Pero es que casi fue darle a la tecla de fin de llamada del móvil y éste me volvió a sonar: era mi amigo Lucio Mochales planteándome que si podía prepararle un artículo de opinión sobre Pepe para el “Voces de Cuenca”. Le pedí unos días a fin de intentar ordenarme y no afectar al futuro texto destinado ya al, en sigla, “CN”. Eso es lo que estoy procurando mientras tecleo y siento, cavilo y me emociono, recordando a Pepe López Moya, magno, magnánimo y magnífico. Ojalá que, por mi parte, sea capaz de cumplir todo y con todos. Para y por Pepe.

Voy terminando aquí y recupero el final de la Misa corpore insepulto en la Fuente del Oro. Busqué, abracé y besé a Pedro Paños Ruiz, el alter ego de Pepe en su insuperable dúo dinámico cofrade: “Es que era mi Hermano” (la mayúscula la escribo yo; los mayúsculos son ellos dos). Hicieron, rehicieron, levantaron y ensalzaron esa Hermandad suya y nuestra de La Amargura, reitero, porque me gusta decirlo y es la pura verdad, “a pico y pala”.

Escrito está. Y tuve la ocasión de narrarlo hace no mucho, más despacio y más extenso, aprovechando un encargo de Pedro, esto es, otra orden para mí de obligado cumplimiento. Ese texto lo titulé “Azul tarde en azul noche” y se lo dediqué a esos dos hermanos admiradísimos, Pepe y Pedro, Pedro y Pepe. Publicado fue y me consta que muy leído. Desde luego lo disfruté muchísimo pensándolo y redactándolo.

Ahora, de aquí a muy pocas fechas, subiremos a visitar ritualmente el entrañable y exquisito Belén que estará expuesto en la Sede Museo de la Hermandad, con entrada por la Plaza de la Esperanza, número 1. Ya no habrá que preguntar este año por cómo está Pepe. Porque ha pasado del sufrimiento a la Gloria, finiquitando su humano calvario; hasta en eso, atroz, terrible, injustísimo, ha estado cerca del Señor a quien, por su fe y sus obras, sirvió. De su “Amarrao”. De su Yacente.

Entraremos en esa Casa Hermana con unción y congoja, para avanzar cuidadosos entre sus estrechuras, con todo diseñado al milímetro y detalles bellos por doquier.
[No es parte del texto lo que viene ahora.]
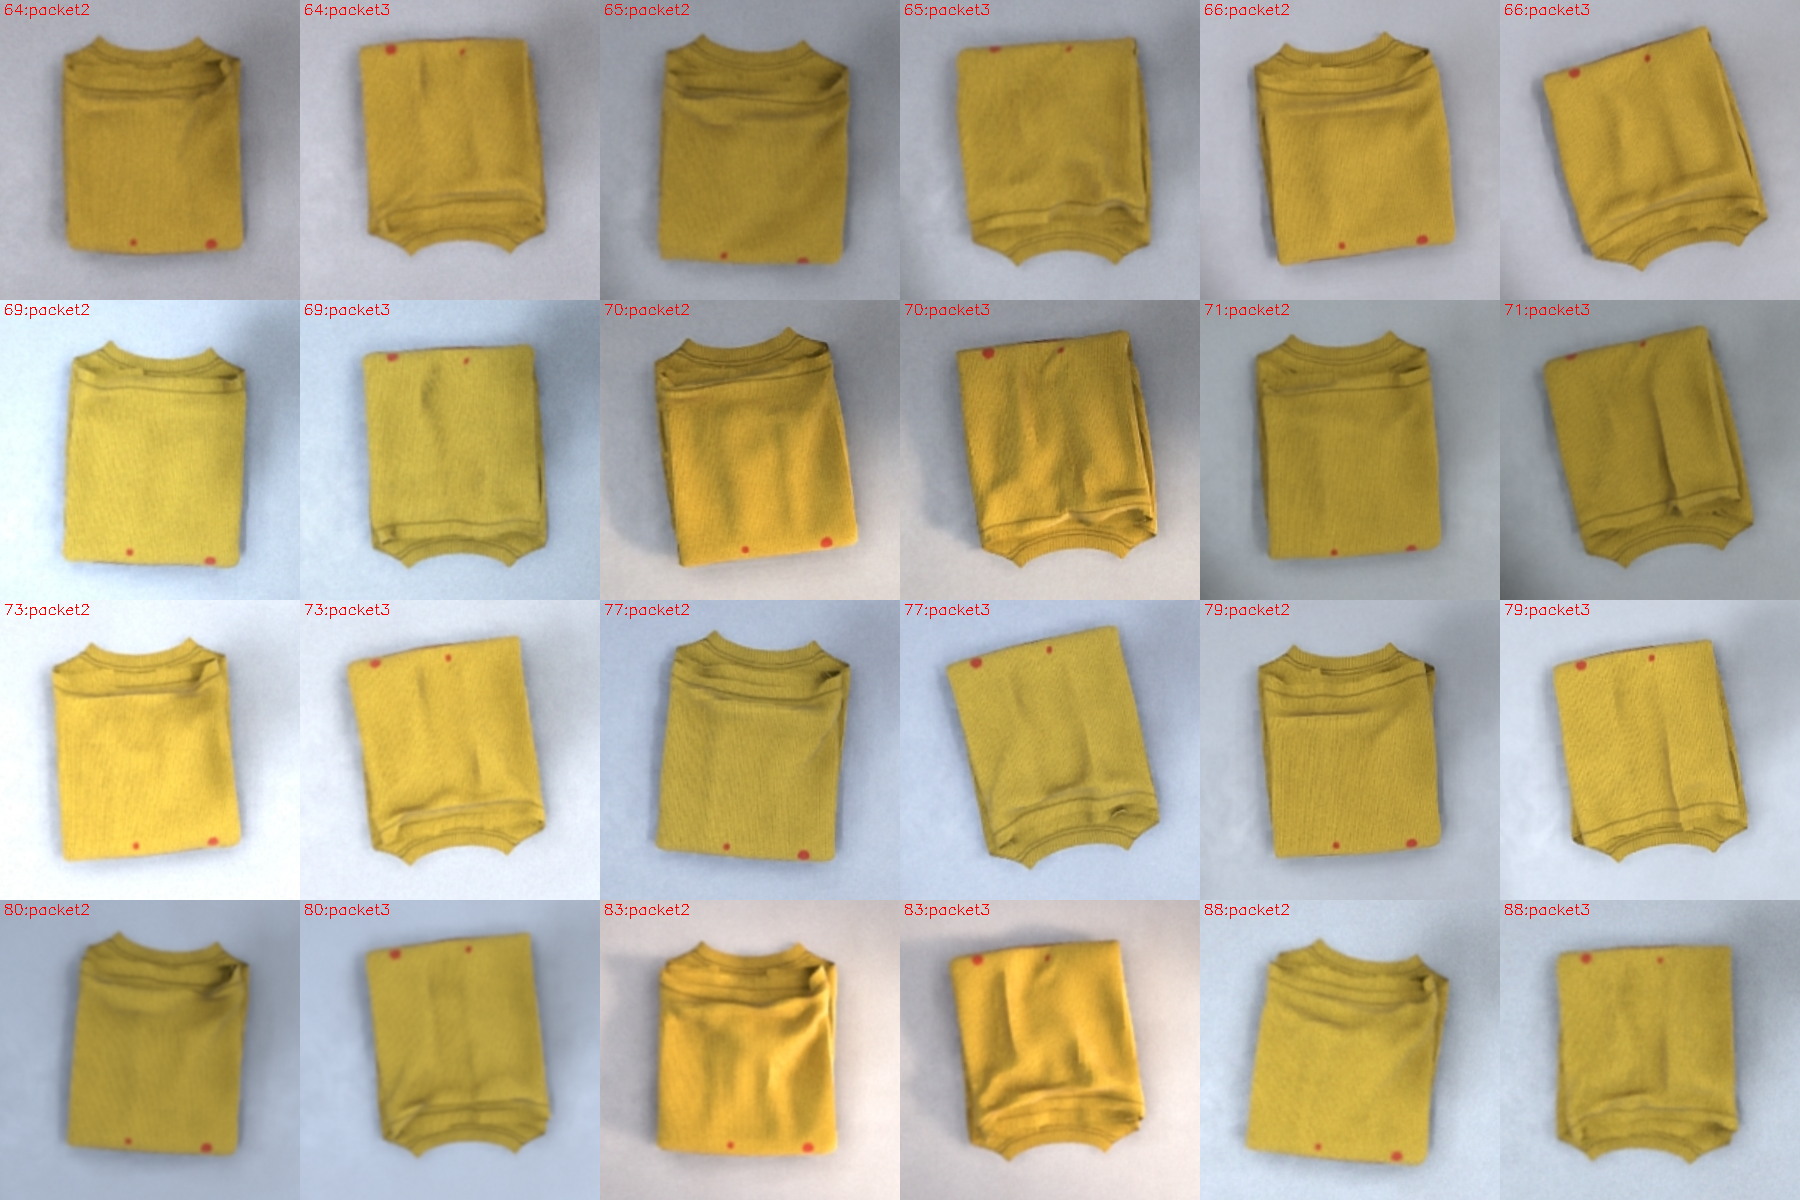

Bajaremos, de uno en uno, por las breves escalerillas hasta acceder a la coqueta sala del Belén. Y sí, ahí estaba siempre Pepe para recibirnos con su sonrisa veraz y sin dobleces de niño grandón hecho hombre derecho.

Pues yo os digo que también esta vez hallaremos allí a Pepe; intuido y no entrevisto; develada para nosotros su faz inmarcesible que es espejo del alma.

No sé si para entonces habrá cesado esa lluvia tan necesaria de este diciembre imparable. Lo seguro es que, despejado o nuboso, con Pepe López Moya el Cielo ya es más azul.